In fact, the most interesting thing to happen was that while standing in the middle of the road staring up at the sky (probably with my mouth open), my sarong fell off.

Sunday, August 09, 2009

The scream

Last night the hungry crocodiles under my bed started to sidle out. They thought I was asleep, and wanted to eat me. They were particularly interested in my legs. I KNEW we should have had taller beds. Why did we have to be in a swamp anyway? Everybody had said we'd be safe, but the bed was too low.

Making myself small in the middle of the bed was not working. One crocodile, not even a very big one, had started to climb up. It lunged at my leg. I managed to scramble out of the way, and bashed it on the nose. It fell back, but started to come towards me again, enraged, and then I remembered something someone told me once – that if you screamed right in a crocodile's face it would run away.

It was a huge effort, but I took a deep breath and screamed right in that crocodile's face.

The crocodile reared back, looking appalled. It worked! But my scream also alarmed The Man, who woke up and grabbed my hand, which woke me up.

"What's wrong?" he asked.

Although the crocodiles were beginning to fade into absurdity, I could still see that horrified, toothy grin, and I didn't want to move, because YOU NEVER KNOW.

And for some reason the whole thing was really, really hard to explain.

Wednesday, August 05, 2009

Interesting question

Near the end of the semester, in the teachers' room at lunchtime, one of the guys asked everybody a question.

"Imagine you are running a race," he said. "You pass the person who is in second place. What position are you in now?"

One of the people who got it wrong reacted by getting astonishingly angry.

"Say the question again?" she said, and when he repeated it, she said, "YOU WORDED IT DIFFERENTLY LAST TIME. YOU'RE TRYING TO CONFUSE ME!"

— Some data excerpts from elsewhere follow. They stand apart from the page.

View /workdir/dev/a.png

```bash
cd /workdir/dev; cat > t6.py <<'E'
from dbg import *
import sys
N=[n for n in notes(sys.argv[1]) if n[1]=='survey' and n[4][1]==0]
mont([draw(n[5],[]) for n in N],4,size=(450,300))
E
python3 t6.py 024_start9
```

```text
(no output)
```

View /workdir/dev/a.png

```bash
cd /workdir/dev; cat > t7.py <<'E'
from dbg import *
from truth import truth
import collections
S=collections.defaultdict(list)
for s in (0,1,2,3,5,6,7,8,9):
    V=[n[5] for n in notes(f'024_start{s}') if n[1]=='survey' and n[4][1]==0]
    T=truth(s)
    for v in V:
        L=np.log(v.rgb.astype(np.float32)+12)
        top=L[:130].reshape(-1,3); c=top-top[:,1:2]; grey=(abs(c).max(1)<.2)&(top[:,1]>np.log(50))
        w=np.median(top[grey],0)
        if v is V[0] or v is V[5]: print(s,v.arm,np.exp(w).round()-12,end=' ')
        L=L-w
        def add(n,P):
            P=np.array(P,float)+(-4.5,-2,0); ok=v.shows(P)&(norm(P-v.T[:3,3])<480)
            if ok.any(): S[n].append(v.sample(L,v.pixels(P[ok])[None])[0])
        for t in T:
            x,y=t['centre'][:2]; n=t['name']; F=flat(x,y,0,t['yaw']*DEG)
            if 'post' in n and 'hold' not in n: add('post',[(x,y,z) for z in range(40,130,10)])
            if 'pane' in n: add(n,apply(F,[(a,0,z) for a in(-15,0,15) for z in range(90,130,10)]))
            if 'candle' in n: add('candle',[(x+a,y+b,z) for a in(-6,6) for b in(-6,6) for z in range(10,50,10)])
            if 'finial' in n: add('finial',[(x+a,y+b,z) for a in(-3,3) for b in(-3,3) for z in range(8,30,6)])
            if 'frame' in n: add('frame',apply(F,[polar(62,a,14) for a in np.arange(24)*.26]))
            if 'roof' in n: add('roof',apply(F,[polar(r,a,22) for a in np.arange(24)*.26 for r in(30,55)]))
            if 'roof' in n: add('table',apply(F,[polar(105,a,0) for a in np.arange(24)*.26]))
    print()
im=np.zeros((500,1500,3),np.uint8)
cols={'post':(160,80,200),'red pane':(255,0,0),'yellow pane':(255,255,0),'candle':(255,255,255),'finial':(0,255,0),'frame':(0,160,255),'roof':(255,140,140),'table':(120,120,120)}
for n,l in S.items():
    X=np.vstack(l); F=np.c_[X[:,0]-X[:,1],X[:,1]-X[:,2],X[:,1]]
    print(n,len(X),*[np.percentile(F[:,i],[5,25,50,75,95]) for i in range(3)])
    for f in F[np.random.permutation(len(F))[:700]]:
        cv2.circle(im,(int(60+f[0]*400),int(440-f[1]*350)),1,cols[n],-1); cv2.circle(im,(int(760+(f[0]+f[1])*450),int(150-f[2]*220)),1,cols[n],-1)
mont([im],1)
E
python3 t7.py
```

Then she gave the same wrong answer she'd given the first time. The guy who'd asked the question caught my eye, and we both laughed. She got madder, and kept insisting she was right. Somehow, this question really hit a nerve with her. I had never seen her so worked up.

Other people were asking,

"So what's the answer, then?"

He pointed at me.

"You were the only person to get it right away," he said, and I tried not to look smug. At the same time, I was relieved. I had been trying to figure out why everyone had a different answer from mine. I'd been thinking I'd made some sort of embarrassing mistake, but couldn't figure out what it was.

At home I tried the question on The Man. He answered it wrongly, and when I laughed, he made me say the question again. Then he got mad.

"YOU SAID IT DIFFERENTLY BEFORE!" he said. "YOU'RE CONFUSING ME!"

What an interesting little question!